Si bien una gran cantidad de trabajadores ha aumentado su calificación, su volumen y sus beneficios obtenidos se han visto estancados (cierre de oportunidades) y, a su vez, se observa que más de la mitad de la fuerza de trabajo asalariada se concentra en ocupaciones no calificadas (sin credenciales de educación superior) del moderno sector servicios y no escapa de la precariedad.
Joseph Ramos, profesor de Economía de la Universidad de Chile, en una columna aparecida en La Tercera el sábado 26 de marzo, llamada «¿Deja Vú 1990?», plantea que «la buena noticia es que los desafíos que enfrenta el Gobierno de la presidenta Bachelet son bastante menores que los que enfrentó Aylwin. La mala noticia es que se ha roto el anterior consenso social y no es claro cómo se logre generar uno nuevo». El autor evoca el éxito económico de los noventa dando como indicadores los clásicos: el aumento del crecimiento económico de forma sostenida, la disminución de pobreza y de la inflación. Además, adjudica tal éxito al «consenso social» que permitió una economía orientada hacia fuera y estable. Pero ¿quiénes consensuaron? ¿Significó que los viejos conflictos como el que enfrenta al capital y el trabajo se habían acabado?

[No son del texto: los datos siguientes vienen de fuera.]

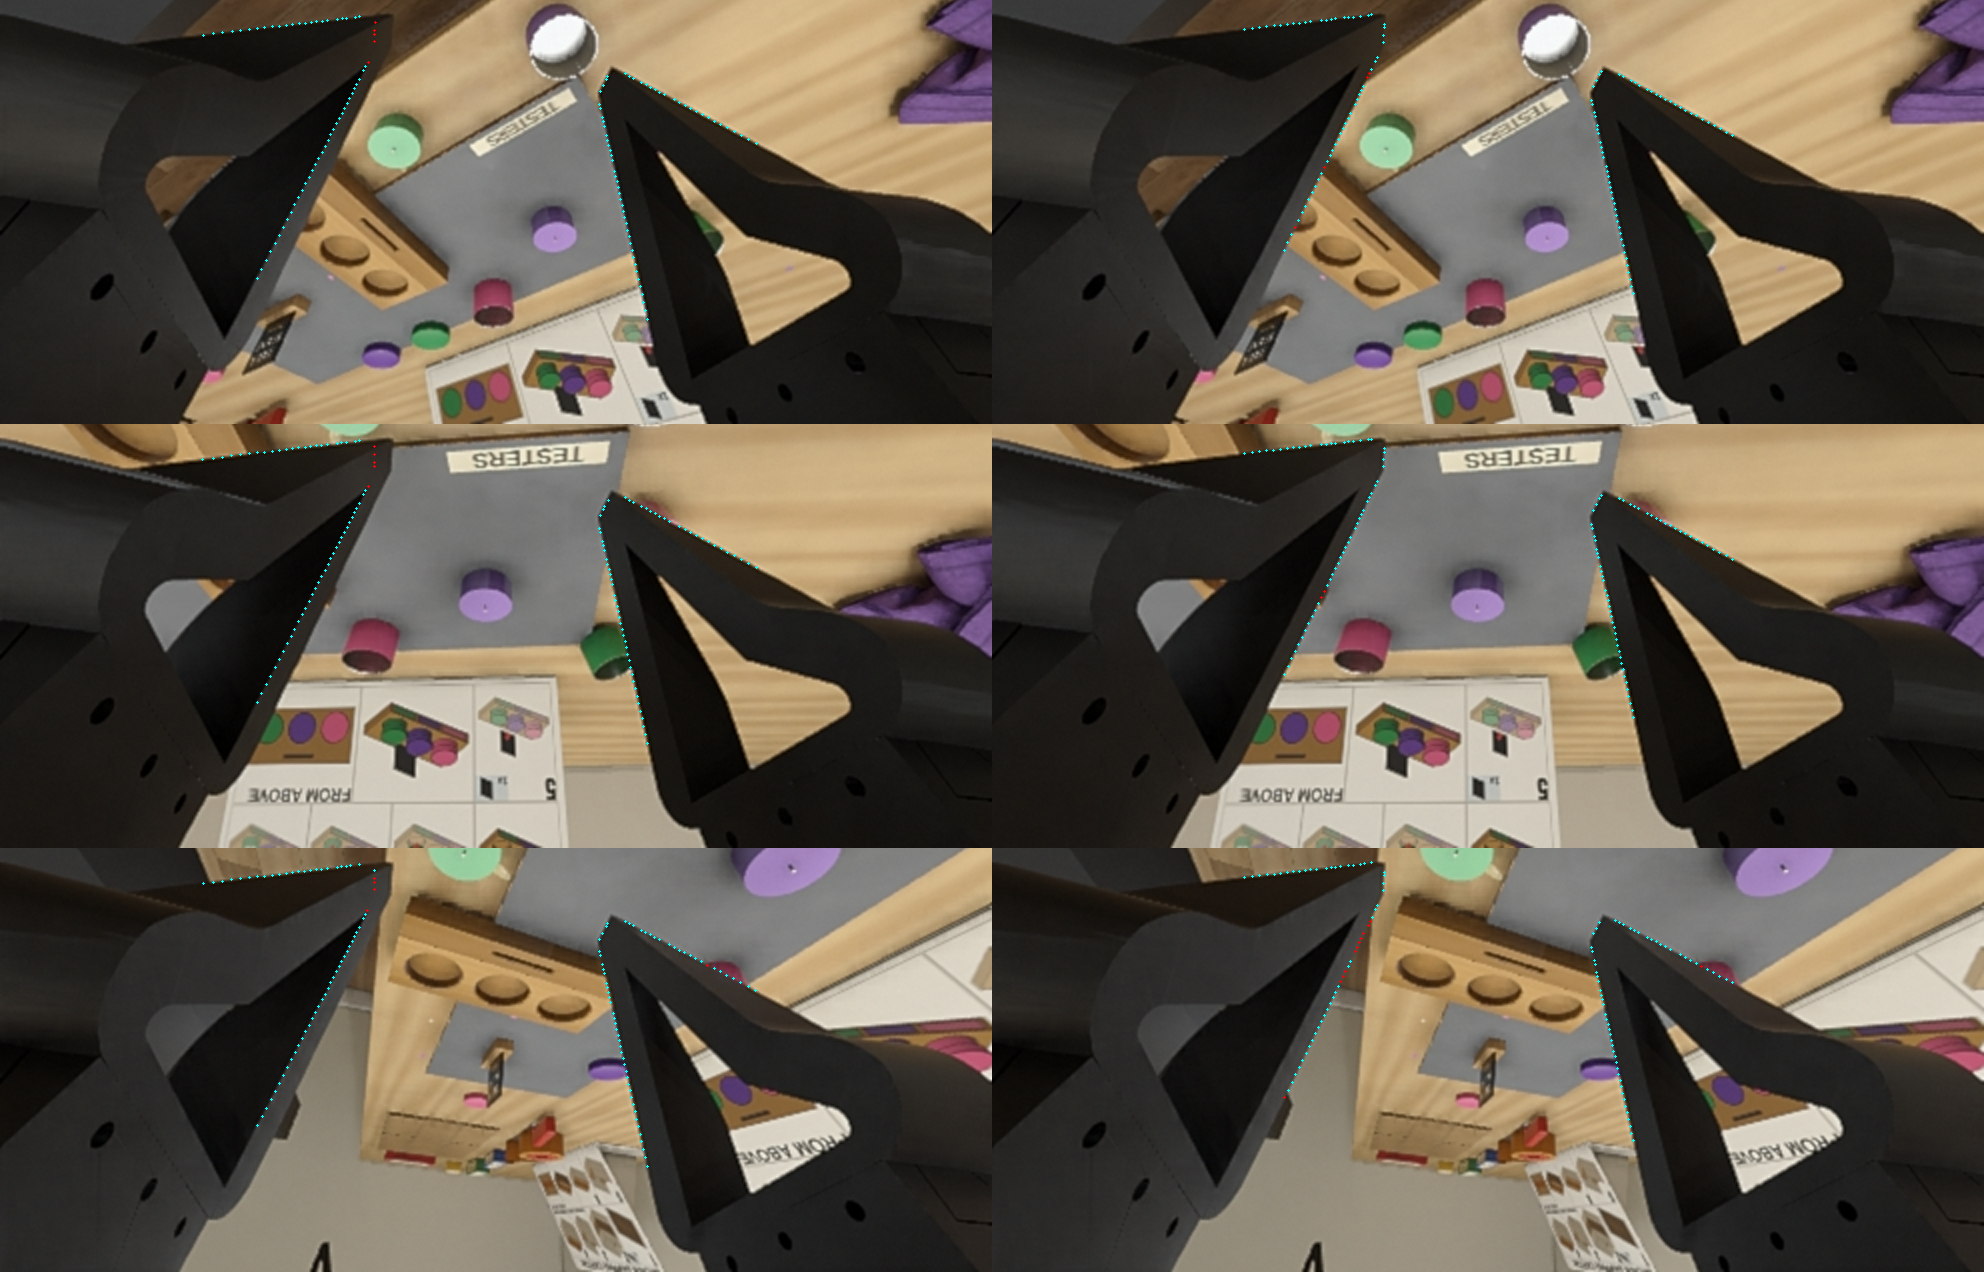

La evidencia internacional indica que las transformaciones productivas de las últimas décadas, asociadas a deslocalización industrial, desarrollo tecnológico expansivo, reorganización del trabajo, expansión del crédito y aumento del consumo, han configurado una nueva estructura social. Esta estructura –reza la teoría social– ya no sería aquella en la cual los actores se configuran en relación a un conflicto de clase latente y explícito, en donde prima la organización colectiva de la sociedad, cuyo actor principal en el siglo XX fue el Sindicato, expresión del trabajador organizado. Esta nueva estructura estaría dada por las estrategias individuales de movilidad social que puedan aplicar los agentes por medio de canales institucionales de integración, como la educación y el consumo.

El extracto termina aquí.